The desire to feel redeemed requires action. In Bosnia, mass graves from the 1992-95 civil war are continually located and the remains excavated. Shortly after I moved back to the States in 2004, I was pregnant with my second child and working a desk job in our local town. I remember being on break at work and checking the Bosnian news, and a two-sentence report came on that said they had found the remains of “two small children who had died hugging each other”. Maybe it was because I was pregnant, I don’t know, but that bit of news and the image it evoked hit my hard. I could imagine my own children in that position. It haunted me. And I vowed that I would not let their deaths be in vain. That they would not be forgotten. So, I wrote a novel about them (no, it’s not published and yes, it needs work.) My point is, your heart has felt totally helpless and powerless and it needs action to feel as if it is doing something to honor the lives of those little ones.

There are no magical answers to moving through the pain you feel over this. That pain comes down to the thoughts you think, the perspective you have, the beliefs you hold about yourself. And the way to move forward is to open your heart to new thoughts and new beliefs. So pull off that protective armor and know that it is not only okay to hurt as you do, but it is a sign that your heart and spirit are still tender. And that is a good thing. In the big picture of life, you are also a victim of the tragedy of war. That child in you that died over there also didn’t get protected in the grand scheme of humanity. It’s okay to be a warfighter and feel this intense compassion. And it’s time that you allow yourself to feel that way toward you.







Stop Letting ISIS Control You

Posted: September 3, 2014 in Courage, Fallujah, Iraq, PTSD, Rage

The situation with ISIS is beyond infuriating. Their actions are designed to incite rage and blatantly offend the warfighter and the goodness within you. Their presence, however, is not surprising. In the big picture of the world, they are a miniscule force, creating havoc in a place that, for the most part, no one in the world gives a shit about. The fact that you do give a shit about it is because you sacrificed part of the goodness within you on that land. You lost brothers there. You left a part of yourself there that you can’t get back and ISIS is trampling that part of you into the ground. And laughing as they do. And you have no way to physically lash back now.

So here you are. Hands tied. Unable to solve this. And anger, rage, hatred, disgust and frustration course through you, set your nerves on fire, interrupt your days and nights, taunt you. You scream at a government who isn’t making the decisions you would make in their place. The same lawmakers who made the decision to send you there.
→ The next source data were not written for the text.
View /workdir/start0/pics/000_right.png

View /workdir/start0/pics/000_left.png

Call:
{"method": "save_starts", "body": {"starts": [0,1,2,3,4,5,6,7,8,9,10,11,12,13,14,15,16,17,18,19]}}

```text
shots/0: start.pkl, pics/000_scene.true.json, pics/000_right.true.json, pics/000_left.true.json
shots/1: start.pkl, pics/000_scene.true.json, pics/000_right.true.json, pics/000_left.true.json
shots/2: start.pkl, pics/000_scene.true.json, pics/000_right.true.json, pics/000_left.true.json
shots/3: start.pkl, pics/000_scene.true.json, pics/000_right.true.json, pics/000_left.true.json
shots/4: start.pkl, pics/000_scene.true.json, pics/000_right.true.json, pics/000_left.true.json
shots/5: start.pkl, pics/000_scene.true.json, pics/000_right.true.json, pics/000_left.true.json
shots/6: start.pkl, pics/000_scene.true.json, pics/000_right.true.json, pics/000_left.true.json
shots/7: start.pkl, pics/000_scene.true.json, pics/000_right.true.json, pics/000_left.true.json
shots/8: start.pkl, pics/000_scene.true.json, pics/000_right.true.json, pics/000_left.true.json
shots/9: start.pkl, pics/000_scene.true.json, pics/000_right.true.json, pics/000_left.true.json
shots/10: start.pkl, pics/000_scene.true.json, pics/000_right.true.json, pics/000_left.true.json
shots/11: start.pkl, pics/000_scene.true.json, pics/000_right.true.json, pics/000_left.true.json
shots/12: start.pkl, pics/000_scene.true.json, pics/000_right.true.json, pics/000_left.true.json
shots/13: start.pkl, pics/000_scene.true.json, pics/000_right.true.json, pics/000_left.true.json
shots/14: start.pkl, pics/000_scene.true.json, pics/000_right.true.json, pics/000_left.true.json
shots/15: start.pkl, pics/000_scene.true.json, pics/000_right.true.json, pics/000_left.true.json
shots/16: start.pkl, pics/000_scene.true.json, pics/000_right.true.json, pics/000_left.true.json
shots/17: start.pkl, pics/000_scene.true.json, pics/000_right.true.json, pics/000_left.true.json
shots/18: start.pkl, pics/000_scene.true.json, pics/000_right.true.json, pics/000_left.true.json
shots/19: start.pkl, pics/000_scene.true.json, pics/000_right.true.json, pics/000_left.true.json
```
Your anger is right and justified.

Let me gently ask you this. In the big picture of your life, here, today… where you have no power to change the situation there…how much of yourself, your energy, your power, do you want to keep giving to ISIS? Now is the time to look hard at your life, at the reality of what you can control and what you can’t control and decide if giving them control over your emotions and mind… well, could that be exactly what ISIS wants from you?

Your anger is right and justified. But does it hurt ISIS or does it just hurt you?

I know you can come back to me with concern that ISIS will not and is not contained to foreign soil, that there is greater threat than the public realizes, that we are standing by as thousands are murdered (thousands are murdered in other places in the world, but we aren’t looking there), that this might happen or that could happen… and yet, fear and rage can be all that ISIS has to do to win. Stop letting them win. If the government wills to defeat ISIS, they will be defeated. But you can defeat them first by letting them stop having control over your heart. Is that easy? No. Hell, no.

Is it what is best for you, and your life, and your heart, here and now? I’ll let you decide.